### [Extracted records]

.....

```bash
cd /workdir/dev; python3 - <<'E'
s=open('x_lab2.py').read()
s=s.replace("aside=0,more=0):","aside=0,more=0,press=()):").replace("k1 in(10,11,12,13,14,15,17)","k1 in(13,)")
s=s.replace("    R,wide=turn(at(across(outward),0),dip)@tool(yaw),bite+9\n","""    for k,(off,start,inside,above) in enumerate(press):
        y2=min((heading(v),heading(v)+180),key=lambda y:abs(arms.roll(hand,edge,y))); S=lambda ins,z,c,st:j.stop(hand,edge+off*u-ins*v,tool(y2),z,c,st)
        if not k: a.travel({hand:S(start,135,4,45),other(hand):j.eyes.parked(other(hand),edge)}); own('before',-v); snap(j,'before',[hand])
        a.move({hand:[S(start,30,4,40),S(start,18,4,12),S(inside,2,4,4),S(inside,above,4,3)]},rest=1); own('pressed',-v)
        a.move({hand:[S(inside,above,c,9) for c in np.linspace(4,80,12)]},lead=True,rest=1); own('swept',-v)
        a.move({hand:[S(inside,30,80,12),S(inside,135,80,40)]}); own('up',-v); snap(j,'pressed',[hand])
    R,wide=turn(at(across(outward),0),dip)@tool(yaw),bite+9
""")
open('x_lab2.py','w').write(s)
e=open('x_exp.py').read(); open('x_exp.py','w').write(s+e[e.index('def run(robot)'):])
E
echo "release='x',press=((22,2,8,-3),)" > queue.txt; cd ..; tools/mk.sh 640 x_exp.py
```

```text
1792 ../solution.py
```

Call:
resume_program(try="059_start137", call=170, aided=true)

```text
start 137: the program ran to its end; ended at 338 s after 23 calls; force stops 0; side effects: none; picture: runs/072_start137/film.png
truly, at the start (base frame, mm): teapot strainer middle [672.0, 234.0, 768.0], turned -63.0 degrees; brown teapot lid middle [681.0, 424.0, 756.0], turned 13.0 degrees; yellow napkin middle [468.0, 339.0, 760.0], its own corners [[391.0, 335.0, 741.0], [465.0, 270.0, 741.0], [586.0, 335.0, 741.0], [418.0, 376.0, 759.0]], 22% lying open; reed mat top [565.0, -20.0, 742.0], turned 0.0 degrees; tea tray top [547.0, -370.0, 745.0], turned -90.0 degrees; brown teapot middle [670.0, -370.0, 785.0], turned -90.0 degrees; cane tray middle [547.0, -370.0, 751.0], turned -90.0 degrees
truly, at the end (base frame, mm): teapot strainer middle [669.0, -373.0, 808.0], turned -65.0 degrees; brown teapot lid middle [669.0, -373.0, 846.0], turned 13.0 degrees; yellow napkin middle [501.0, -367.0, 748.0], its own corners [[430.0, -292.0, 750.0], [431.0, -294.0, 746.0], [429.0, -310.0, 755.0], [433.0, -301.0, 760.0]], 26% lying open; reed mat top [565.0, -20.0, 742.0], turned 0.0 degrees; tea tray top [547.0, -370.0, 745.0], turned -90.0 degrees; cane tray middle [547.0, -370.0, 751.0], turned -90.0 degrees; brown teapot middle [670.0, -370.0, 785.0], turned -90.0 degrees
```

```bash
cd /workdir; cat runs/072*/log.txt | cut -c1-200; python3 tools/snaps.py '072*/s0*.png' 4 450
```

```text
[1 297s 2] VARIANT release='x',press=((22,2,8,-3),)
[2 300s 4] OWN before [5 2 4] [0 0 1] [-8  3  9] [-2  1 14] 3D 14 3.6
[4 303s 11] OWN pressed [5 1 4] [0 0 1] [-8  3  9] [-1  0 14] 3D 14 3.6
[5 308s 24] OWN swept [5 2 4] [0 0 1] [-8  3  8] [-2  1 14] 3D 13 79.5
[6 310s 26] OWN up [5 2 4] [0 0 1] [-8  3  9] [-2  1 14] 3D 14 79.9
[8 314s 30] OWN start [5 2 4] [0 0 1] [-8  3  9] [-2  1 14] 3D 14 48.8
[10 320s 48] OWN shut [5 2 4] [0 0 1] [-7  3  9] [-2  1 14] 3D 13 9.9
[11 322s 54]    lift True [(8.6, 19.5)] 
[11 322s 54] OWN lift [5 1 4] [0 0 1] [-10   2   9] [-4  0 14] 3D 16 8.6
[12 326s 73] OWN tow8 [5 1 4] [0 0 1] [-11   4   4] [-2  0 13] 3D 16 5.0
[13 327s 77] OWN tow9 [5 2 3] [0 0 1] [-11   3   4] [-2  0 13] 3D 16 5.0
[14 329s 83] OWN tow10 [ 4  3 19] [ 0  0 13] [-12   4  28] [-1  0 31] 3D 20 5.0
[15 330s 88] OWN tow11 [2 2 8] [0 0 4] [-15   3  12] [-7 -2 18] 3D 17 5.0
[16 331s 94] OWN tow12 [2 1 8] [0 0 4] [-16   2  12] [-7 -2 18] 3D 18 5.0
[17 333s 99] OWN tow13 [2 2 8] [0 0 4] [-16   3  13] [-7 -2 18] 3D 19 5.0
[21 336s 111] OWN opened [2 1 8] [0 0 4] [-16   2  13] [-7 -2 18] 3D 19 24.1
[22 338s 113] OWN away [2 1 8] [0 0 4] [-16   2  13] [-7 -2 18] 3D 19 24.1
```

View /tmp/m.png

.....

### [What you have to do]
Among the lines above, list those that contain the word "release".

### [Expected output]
echo "release='x',press=((22,2,8,-3),)" > queue.txt; cd ..; tools/mk.sh 640 x_exp.py
[1 297s 2] VARIANT release='x',press=((22,2,8,-3),)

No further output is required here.